Qt5 Dynamic Layout Management using CMake and C++

Description

This project provides dynamic widget layout management for Qt5 applications, dynamic meaning the layouts can be swapped out or modified at run-time instead of compile-time.

I designed this to plug directly into another cmake project, so the CMakeLists.txt file is not complete by itself (because it would not make sense for a layout manager to be built standalone).

Most of the description of how to use this code can be found in the INI file profile.ini, but I will provide a brief overview here as well. Basically, the INI file describes a list of widgets that can be displayed on the screen in a grid defined by the user (which could be anything from a 1x1 grid to 16x9 grid of squares on a widescreen monitor, or whatever else you want, as long as it is supported by QGridLayout). All widgets that are initially visible, when loaded into the LayoutManager class, will be displayed on the screen, while the invisible widgets will not be (obviously). But the INI file allows for describing the invisible widgets so an application can dynamically show/hide/swap out widgets very easily.

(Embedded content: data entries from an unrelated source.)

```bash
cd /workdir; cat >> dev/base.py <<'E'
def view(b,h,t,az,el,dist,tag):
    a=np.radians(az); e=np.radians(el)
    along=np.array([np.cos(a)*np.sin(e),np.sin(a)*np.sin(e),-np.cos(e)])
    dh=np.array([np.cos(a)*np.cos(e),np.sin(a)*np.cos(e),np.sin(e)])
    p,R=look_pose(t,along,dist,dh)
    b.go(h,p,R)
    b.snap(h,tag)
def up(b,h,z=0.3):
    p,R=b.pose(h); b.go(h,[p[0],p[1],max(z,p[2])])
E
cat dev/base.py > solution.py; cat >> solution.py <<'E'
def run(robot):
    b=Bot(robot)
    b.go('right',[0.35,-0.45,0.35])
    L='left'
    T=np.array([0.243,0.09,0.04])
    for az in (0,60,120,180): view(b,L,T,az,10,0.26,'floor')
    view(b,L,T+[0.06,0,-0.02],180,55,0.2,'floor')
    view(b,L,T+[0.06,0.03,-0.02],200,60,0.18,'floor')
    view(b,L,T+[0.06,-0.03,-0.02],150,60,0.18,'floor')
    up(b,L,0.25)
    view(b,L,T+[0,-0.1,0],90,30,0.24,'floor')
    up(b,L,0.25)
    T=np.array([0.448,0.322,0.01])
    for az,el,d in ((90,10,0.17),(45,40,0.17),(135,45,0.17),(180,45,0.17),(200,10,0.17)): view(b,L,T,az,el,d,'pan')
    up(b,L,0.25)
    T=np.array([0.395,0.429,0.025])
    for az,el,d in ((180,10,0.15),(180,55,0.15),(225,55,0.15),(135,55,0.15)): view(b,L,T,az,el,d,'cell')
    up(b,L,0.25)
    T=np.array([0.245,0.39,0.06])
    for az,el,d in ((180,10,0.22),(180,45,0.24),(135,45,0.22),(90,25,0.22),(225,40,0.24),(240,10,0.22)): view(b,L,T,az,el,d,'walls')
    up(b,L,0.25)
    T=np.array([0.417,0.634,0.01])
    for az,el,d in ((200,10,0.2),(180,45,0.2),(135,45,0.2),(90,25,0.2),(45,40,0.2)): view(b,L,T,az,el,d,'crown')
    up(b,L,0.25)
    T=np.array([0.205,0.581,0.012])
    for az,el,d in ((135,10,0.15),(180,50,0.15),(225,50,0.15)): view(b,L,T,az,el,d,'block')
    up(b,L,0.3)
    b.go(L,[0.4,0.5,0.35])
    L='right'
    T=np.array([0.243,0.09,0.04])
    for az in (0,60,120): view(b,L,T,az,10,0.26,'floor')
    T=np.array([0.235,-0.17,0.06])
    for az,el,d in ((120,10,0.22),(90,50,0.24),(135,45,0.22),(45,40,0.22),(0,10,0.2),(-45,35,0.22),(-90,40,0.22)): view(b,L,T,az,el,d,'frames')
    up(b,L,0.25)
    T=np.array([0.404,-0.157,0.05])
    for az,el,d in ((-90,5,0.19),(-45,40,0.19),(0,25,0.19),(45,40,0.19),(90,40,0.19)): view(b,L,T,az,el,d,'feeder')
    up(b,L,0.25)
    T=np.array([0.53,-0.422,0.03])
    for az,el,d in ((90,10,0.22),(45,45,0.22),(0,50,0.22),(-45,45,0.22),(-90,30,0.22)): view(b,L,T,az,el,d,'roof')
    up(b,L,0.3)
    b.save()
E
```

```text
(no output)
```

The LayoutProfile class is a wrapper for the QSettings class, and will read the INI file provided as an argument to the constructor and parse the widgets, storing them in a LayoutItem list. The LayoutItem struct very closely resembles the INI file's "layout-items" objects, as expected.

The LayoutManager class is the real meat of this project. It is itself a QWidget subclass with a QGridLayout, and provides convenience functions that resemble the QGridLayout addWidget() function so they are familiar to the user.

Example Usage

Examples of how to use this code:

First off, set up one (or more) profiles for your application by creating an INI file for each, based on profile.ini. If you are already using an INI file and QSettings for application configuration, you can also add the layout settings in that file. The LayoutProfile class will not modify or even read any values that are not described in the example profile.ini file. The QSettings documentation guarantees that having the same settings file opened by multiple QSettings objects (as will happen if you choose to add the layout profile to an existing INI file) will always work as expected, even across threads and processes. All changes will be reflected on all QSettings objects tied to the same file instantly.

Next, in your application code, create a LayoutProfile object with the full path to the layout profile you just created.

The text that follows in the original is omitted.